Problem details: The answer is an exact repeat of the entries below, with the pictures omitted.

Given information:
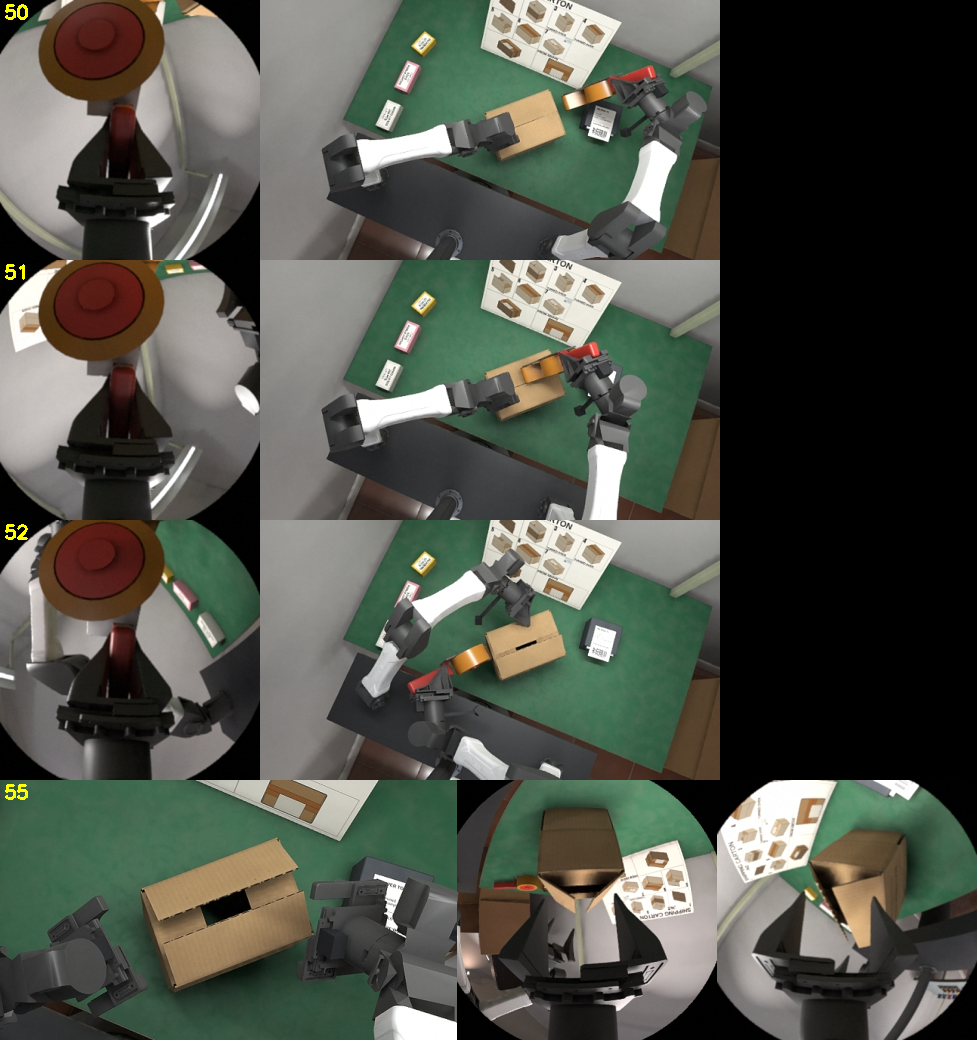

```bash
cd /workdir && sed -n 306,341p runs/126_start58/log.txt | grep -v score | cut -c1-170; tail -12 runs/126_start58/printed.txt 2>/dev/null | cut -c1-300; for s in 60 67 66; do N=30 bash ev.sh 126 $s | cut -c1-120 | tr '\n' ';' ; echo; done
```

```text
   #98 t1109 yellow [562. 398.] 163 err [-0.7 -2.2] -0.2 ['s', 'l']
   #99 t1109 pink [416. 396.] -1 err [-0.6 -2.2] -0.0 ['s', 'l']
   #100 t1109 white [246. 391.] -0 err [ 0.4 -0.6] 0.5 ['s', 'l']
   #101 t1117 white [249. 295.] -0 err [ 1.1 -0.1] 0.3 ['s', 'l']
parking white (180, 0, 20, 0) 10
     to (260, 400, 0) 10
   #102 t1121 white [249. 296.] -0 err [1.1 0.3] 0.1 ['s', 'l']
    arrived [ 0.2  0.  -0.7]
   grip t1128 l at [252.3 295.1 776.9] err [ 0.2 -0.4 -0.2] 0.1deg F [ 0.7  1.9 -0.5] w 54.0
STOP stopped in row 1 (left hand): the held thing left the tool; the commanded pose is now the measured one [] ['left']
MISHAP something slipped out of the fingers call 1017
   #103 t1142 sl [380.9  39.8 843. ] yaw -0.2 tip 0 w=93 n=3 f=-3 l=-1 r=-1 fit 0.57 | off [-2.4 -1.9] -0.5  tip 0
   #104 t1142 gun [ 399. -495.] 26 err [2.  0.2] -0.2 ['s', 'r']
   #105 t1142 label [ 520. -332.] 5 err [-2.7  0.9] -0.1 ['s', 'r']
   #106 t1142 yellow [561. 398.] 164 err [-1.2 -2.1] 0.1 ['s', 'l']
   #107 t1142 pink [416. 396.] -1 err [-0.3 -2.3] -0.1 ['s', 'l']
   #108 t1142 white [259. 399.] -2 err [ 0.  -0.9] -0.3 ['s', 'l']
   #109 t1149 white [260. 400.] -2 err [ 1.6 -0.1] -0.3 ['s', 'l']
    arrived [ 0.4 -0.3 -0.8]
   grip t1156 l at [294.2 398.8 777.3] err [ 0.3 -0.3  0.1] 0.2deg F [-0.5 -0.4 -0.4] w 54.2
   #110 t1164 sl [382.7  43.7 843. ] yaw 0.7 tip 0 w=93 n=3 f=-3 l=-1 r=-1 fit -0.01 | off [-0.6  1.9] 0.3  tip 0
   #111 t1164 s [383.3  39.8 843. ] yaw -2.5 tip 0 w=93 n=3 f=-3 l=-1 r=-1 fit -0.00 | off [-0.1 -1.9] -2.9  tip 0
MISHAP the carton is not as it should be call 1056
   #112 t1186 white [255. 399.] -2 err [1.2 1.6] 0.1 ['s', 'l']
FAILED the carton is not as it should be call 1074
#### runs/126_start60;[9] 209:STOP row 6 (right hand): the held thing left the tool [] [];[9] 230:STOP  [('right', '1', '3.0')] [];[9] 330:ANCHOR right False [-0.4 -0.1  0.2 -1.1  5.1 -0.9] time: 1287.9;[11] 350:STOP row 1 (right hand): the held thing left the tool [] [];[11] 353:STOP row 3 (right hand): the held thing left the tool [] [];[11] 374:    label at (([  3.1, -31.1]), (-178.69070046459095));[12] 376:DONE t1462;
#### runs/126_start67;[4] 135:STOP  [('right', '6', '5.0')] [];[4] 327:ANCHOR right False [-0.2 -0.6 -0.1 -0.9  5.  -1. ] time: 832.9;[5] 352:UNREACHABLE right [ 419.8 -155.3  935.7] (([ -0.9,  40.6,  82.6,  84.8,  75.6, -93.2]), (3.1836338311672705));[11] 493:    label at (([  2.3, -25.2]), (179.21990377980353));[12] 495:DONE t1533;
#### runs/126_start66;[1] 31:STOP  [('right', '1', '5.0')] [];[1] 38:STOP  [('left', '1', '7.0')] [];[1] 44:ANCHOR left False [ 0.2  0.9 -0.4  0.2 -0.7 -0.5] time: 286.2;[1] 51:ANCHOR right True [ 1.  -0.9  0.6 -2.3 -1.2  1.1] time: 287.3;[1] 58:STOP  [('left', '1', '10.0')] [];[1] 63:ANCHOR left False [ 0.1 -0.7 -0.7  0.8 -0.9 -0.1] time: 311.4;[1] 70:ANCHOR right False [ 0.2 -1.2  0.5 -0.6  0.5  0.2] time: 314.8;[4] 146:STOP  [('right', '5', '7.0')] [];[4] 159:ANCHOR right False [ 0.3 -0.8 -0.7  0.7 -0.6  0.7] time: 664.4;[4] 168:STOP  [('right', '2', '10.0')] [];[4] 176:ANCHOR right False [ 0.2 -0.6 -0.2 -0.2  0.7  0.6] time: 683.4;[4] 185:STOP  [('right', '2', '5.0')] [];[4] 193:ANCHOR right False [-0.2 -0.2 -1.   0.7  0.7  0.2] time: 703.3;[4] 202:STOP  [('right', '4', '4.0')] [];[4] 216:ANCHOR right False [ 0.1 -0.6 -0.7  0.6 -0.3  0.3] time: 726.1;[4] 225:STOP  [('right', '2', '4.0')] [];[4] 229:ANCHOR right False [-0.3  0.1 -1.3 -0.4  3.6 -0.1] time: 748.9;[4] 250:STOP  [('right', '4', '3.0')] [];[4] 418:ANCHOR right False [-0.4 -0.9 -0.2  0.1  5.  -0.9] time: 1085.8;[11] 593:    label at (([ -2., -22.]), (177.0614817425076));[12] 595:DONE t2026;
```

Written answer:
```bash
cd /workdir && sed -n 306,341p runs/126_start58/log.txt | grep -v score | cut -c1-170; tail -12 runs/126_start58/printed.txt 2>/dev/null | cut -c1-300; for s in 60 67 66; do N=30 bash ev.sh 126 $s | cut -c1-120 | tr '\n' ';' ; echo; done
```

```text
   #98 t1109 yellow [562. 398.] 163 err [-0.7 -2.2] -0.2 ['s', 'l']
   #99 t1109 pink [416. 396.] -1 err [-0.6 -2.2] -0.0 ['s', 'l']
   #100 t1109 white [246. 391.] -0 err [ 0.4 -0.6] 0.5 ['s', 'l']
   #101 t1117 white [249. 295.] -0 err [ 1.1 -0.1] 0.3 ['s', 'l']
parking white (180, 0, 20, 0) 10
     to (260, 400, 0) 10
   #102 t1121 white [249. 296.] -0 err [1.1 0.3] 0.1 ['s', 'l']
    arrived [ 0.2  0.  -0.7]
   grip t1128 l at [252.3 295.1 776.9] err [ 0.2 -0.4 -0.2] 0.1deg F [ 0.7  1.9 -0.5] w 54.0
STOP stopped in row 1 (left hand): the held thing left the tool; the commanded pose is now the measured one [] ['left']
MISHAP something slipped out of the fingers call 1017
   #103 t1142 sl [380.9  39.8 843. ] yaw -0.2 tip 0 w=93 n=3 f=-3 l=-1 r=-1 fit 0.57 | off [-2.4 -1.9] -0.5  tip 0
   #104 t1142 gun [ 399. -495.] 26 err [2.  0.2] -0.2 ['s', 'r']
   #105 t1142 label [ 520. -332.] 5 err [-2.7  0.9] -0.1 ['s', 'r']
   #106 t1142 yellow [561. 398.] 164 err [-1.2 -2.1] 0.1 ['s', 'l']
   #107 t1142 pink [416. 396.] -1 err [-0.3 -2.3] -0.1 ['s', 'l']
   #108 t1142 white [259. 399.] -2 err [ 0.  -0.9] -0.3 ['s', 'l']
   #109 t1149 white [260. 400.] -2 err [ 1.6 -0.1] -0.3 ['s', 'l']
    arrived [ 0.4 -0.3 -0.8]
   grip t1156 l at [294.2 398.8 777.3] err [ 0.3 -0.3  0.1] 0.2deg F [-0.5 -0.4 -0.4] w 54.2
   #110 t1164 sl [382.7  43.7 843. ] yaw 0.7 tip 0 w=93 n=3 f=-3 l=-1 r=-1 fit -0.01 | off [-0.6  1.9] 0.3  tip 0
   #111 t1164 s [383.3  39.8 843. ] yaw -2.5 tip 0 w=93 n=3 f=-3 l=-1 r=-1 fit -0.00 | off [-0.1 -1.9] -2.9  tip 0
MISHAP the carton is not as it should be call 1056
   #112 t1186 white [255. 399.] -2 err [1.2 1.6] 0.1 ['s', 'l']
FAILED the carton is not as it should be call 1074
#### runs/126_start60;[9] 209:STOP row 6 (right hand): the held thing left the tool [] [];[9] 230:STOP  [('right', '1', '3.0')] [];[9] 330:ANCHOR right False [-0.4 -0.1  0.2 -1.1  5.1 -0.9] time: 1287.9;[11] 350:STOP row 1 (right hand): the held thing left the tool [] [];[11] 353:STOP row 3 (right hand): the held thing left the tool [] [];[11] 374:    label at (([  3.1, -31.1]), (-178.69070046459095));[12] 376:DONE t1462;
#### runs/126_start67;[4] 135:STOP  [('right', '6', '5.0')] [];[4] 327:ANCHOR right False [-0.2 -0.6 -0.1 -0.9  5.  -1. ] time: 832.9;[5] 352:UNREACHABLE right [ 419.8 -155.3  935.7] (([ -0.9,  40.6,  82.6,  84.8,  75.6, -93.2]), (3.1836338311672705));[11] 493:    label at (([  2.3, -25.2]), (179.21990377980353));[12] 495:DONE t1533;
#### runs/126_start66;[1] 31:STOP  [('right', '1', '5.0')] [];[1] 38:STOP  [('left', '1', '7.0')] [];[1] 44:ANCHOR left False [ 0.2  0.9 -0.4  0.2 -0.7 -0.5] time: 286.2;[1] 51:ANCHOR right True [ 1.  -0.9  0.6 -2.3 -1.2  1.1] time: 287.3;[1] 58:STOP  [('left', '1', '10.0')] [];[1] 63:ANCHOR left False [ 0.1 -0.7 -0.7  0.8 -0.9 -0.1] time: 311.4;[1] 70:ANCHOR right False [ 0.2 -1.2  0.5 -0.6  0.5  0.2] time: 314.8;[4] 146:STOP  [('right', '5', '7.0')] [];[4] 159:ANCHOR right False [ 0.3 -0.8 -0.7  0.7 -0.6  0.7] time: 664.4;[4] 168:STOP  [('right', '2', '10.0')] [];[4] 176:ANCHOR right False [ 0.2 -0.6 -0.2 -0.2  0.7  0.6] time: 683.4;[4] 185:STOP  [('right', '2', '5.0')] [];[4] 193:ANCHOR right False [-0.2 -0.2 -1.   0.7  0.7  0.2] time: 703.3;[4] 202:STOP  [('right', '4', '4.0')] [];[4] 216:ANCHOR right False [ 0.1 -0.6 -0.7  0.6 -0.3  0.3] time: 726.1;[4] 225:STOP  [('right', '2', '4.0')] [];[4] 229:ANCHOR right False [-0.3  0.1 -1.3 -0.4  3.6 -0.1] time: 748.9;[4] 250:STOP  [('right', '4', '3.0')] [];[4] 418:ANCHOR right False [-0.4 -0.9 -0.2  0.1  5.  -0.9] time: 1085.8;[11] 593:    label at (([ -2., -22.]), (177.0614817425076));[12] 595:DONE t2026;
```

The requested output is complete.